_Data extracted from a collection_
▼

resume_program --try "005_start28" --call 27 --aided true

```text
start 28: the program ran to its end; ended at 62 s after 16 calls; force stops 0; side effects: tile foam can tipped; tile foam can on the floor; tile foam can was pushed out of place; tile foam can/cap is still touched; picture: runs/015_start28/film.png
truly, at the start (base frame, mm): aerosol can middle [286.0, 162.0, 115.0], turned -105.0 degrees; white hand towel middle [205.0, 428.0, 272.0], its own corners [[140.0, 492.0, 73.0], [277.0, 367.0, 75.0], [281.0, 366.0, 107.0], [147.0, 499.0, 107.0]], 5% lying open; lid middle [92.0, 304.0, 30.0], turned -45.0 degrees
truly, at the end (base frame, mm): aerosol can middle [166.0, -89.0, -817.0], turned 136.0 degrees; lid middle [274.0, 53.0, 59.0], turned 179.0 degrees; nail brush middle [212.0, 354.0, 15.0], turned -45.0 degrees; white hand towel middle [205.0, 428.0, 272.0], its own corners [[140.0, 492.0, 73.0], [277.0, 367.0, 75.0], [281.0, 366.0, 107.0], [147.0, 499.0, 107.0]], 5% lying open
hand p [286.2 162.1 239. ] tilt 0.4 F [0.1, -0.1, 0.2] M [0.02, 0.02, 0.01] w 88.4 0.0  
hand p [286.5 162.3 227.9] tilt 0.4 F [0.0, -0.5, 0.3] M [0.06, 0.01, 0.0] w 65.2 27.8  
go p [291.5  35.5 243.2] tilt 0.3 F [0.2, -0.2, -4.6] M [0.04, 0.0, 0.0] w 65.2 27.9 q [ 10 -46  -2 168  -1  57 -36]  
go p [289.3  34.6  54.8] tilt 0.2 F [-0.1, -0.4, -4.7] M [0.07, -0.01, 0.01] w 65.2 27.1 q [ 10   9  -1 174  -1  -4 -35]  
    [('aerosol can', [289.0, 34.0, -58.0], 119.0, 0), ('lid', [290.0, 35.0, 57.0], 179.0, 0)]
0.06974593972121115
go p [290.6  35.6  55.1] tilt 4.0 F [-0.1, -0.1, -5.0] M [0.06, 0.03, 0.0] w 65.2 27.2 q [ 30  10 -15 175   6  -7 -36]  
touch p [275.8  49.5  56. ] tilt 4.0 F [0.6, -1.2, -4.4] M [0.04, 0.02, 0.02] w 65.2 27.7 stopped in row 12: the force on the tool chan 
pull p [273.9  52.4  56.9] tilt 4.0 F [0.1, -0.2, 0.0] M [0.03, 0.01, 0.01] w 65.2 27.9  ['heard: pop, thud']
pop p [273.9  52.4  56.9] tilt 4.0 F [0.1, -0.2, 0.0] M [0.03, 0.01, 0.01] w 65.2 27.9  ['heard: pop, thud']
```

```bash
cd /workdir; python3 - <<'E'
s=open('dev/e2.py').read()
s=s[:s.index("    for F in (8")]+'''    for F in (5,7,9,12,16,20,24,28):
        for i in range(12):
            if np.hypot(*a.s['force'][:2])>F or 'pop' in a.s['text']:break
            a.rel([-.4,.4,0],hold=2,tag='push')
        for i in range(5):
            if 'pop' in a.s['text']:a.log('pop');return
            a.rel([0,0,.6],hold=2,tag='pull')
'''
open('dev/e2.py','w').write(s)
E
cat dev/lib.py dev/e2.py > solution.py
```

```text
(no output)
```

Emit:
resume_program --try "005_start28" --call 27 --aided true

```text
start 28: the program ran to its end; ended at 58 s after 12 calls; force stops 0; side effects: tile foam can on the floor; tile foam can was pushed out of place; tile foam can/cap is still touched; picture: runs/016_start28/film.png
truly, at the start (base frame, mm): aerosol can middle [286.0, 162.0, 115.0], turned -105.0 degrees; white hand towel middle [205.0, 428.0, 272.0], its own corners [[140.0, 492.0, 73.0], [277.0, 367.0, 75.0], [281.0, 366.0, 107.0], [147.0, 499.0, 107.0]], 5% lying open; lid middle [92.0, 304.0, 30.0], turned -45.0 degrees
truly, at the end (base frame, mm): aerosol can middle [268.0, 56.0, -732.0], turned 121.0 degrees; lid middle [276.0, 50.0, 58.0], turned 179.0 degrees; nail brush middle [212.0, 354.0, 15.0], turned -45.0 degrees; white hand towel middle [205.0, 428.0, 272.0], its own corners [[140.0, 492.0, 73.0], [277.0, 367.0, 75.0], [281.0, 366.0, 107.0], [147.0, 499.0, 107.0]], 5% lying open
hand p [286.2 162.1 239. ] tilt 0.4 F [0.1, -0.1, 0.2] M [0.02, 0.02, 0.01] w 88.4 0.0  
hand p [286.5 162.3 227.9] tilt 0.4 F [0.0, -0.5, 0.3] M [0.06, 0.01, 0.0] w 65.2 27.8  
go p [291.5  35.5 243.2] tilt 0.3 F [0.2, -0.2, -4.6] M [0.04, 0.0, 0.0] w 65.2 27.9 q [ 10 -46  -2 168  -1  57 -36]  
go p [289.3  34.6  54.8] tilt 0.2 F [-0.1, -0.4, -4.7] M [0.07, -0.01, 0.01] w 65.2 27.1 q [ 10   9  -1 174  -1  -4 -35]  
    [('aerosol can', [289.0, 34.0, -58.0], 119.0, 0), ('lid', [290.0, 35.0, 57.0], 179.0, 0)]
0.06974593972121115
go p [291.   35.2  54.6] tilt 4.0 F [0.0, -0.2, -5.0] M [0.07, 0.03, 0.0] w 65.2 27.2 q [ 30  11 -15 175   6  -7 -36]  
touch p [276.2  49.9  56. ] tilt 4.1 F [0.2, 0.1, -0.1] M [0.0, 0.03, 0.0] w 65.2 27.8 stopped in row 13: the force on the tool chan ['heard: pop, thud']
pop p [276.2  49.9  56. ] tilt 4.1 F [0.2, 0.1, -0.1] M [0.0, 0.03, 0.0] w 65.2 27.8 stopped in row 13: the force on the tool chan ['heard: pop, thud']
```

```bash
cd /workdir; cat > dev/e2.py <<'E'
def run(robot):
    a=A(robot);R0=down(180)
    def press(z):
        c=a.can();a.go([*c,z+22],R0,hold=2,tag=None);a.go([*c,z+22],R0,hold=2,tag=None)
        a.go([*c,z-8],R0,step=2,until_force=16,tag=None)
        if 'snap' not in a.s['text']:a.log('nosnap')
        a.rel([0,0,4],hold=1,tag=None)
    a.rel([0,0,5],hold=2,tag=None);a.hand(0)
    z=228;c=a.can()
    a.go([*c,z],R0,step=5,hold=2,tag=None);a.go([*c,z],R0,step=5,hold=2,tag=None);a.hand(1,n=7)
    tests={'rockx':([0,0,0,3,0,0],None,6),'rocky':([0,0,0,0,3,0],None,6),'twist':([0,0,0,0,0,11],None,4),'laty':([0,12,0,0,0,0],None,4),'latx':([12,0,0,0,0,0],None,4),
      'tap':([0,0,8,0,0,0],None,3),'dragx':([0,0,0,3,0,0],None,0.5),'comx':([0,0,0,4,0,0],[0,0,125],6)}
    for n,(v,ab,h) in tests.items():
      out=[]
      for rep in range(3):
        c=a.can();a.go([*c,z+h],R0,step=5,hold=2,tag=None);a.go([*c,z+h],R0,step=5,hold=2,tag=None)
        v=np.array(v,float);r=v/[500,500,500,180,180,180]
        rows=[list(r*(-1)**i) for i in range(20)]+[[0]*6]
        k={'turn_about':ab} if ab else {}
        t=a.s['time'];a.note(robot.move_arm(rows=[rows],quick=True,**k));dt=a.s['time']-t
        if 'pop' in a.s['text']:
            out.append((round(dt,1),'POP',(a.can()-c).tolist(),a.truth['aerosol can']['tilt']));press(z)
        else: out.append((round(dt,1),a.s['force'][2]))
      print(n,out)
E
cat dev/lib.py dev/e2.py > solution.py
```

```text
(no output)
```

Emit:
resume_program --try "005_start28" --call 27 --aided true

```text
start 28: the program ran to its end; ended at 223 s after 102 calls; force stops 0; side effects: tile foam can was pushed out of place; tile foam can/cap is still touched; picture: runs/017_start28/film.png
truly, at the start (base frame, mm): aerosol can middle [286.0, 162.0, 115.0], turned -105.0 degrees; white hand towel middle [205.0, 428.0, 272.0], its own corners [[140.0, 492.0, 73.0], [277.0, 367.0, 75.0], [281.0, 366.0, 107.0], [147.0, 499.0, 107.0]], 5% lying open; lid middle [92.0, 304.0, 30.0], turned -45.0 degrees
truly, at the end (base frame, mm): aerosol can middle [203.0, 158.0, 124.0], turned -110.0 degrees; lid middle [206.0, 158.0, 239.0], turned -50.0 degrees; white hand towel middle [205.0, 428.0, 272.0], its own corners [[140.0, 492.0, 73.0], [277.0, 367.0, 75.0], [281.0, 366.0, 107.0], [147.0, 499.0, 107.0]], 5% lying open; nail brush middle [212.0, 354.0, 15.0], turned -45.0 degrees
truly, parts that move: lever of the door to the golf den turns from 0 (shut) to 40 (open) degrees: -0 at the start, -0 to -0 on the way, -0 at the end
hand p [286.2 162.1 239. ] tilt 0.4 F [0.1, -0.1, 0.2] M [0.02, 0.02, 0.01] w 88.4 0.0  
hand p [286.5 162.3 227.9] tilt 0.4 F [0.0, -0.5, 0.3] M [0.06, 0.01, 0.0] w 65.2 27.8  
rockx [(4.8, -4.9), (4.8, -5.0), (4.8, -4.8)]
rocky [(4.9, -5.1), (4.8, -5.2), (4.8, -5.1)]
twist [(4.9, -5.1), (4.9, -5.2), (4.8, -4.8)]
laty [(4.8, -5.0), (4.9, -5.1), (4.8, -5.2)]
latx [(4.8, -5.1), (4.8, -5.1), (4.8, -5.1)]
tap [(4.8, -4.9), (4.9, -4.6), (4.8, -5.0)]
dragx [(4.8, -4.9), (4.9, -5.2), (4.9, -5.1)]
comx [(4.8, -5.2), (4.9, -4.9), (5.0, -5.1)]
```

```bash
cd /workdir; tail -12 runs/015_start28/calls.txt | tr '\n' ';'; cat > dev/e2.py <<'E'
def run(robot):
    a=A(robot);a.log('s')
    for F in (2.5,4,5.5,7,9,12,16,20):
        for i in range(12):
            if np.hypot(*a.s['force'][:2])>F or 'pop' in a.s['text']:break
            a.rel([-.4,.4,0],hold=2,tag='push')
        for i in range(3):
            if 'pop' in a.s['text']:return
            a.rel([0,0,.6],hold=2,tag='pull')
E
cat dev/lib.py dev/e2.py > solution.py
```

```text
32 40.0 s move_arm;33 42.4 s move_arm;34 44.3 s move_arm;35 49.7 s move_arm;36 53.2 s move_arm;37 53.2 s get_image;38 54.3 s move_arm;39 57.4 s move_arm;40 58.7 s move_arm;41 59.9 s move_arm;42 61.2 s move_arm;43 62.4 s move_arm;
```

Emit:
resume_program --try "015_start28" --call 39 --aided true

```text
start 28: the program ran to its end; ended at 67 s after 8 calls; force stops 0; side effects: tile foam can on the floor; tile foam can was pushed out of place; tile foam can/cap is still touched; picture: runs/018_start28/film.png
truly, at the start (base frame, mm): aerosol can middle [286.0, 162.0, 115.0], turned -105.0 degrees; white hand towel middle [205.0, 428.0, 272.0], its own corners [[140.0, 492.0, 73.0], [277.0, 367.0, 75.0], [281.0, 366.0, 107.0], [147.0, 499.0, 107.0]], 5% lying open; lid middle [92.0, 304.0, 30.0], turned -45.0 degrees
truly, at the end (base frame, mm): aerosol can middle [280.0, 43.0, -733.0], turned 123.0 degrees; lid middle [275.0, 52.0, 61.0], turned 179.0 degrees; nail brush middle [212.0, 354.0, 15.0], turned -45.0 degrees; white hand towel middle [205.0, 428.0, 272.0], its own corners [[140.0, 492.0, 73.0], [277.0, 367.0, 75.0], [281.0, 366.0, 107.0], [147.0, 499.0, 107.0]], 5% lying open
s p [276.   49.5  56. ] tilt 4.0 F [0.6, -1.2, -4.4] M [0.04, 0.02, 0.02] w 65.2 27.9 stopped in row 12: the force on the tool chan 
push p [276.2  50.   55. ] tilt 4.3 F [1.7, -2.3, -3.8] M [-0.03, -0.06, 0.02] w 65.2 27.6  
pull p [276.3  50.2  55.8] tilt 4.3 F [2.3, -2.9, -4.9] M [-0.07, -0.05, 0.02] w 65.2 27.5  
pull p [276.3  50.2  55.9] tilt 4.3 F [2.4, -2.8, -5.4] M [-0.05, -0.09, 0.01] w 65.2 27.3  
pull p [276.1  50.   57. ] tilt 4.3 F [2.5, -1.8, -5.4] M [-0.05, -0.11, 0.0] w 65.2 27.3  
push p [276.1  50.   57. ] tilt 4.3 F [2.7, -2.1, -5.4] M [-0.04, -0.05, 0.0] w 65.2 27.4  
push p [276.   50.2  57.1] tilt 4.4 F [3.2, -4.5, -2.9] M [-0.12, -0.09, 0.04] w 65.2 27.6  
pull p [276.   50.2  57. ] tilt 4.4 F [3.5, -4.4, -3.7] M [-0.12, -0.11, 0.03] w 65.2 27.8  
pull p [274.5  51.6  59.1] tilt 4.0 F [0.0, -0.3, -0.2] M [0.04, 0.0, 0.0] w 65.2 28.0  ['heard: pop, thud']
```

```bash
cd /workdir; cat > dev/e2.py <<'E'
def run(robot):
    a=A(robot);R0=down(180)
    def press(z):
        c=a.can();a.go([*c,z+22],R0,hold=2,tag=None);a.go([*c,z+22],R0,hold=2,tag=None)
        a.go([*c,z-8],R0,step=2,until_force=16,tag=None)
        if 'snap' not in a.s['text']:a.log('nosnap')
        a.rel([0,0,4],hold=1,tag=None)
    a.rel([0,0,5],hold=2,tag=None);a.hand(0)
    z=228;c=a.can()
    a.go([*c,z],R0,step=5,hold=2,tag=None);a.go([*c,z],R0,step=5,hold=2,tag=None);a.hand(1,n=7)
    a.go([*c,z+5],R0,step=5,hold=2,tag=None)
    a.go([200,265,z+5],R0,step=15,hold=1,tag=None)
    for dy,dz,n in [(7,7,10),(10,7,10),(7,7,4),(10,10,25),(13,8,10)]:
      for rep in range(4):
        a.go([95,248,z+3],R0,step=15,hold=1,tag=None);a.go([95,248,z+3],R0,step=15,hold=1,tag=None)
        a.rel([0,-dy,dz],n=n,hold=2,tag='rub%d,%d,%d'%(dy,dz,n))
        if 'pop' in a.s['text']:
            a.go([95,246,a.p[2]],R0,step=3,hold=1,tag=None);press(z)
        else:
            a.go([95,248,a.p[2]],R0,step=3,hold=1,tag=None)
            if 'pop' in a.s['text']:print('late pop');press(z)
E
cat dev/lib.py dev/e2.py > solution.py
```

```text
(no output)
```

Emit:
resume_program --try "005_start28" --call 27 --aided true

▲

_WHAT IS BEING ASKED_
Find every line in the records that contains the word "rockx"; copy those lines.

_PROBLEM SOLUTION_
    tests={'rockx':([0,0,0,3,0,0],None,6),'rocky':([0,0,0,0,3,0],None,6),'twist':([0,0,0,0,0,11],None,4),'laty':([0,12,0,0,0,0],None,4),'latx':([12,0,0,0,0,0],None,4),
rockx [(4.8, -4.9), (4.8, -5.0), (4.8, -4.8)]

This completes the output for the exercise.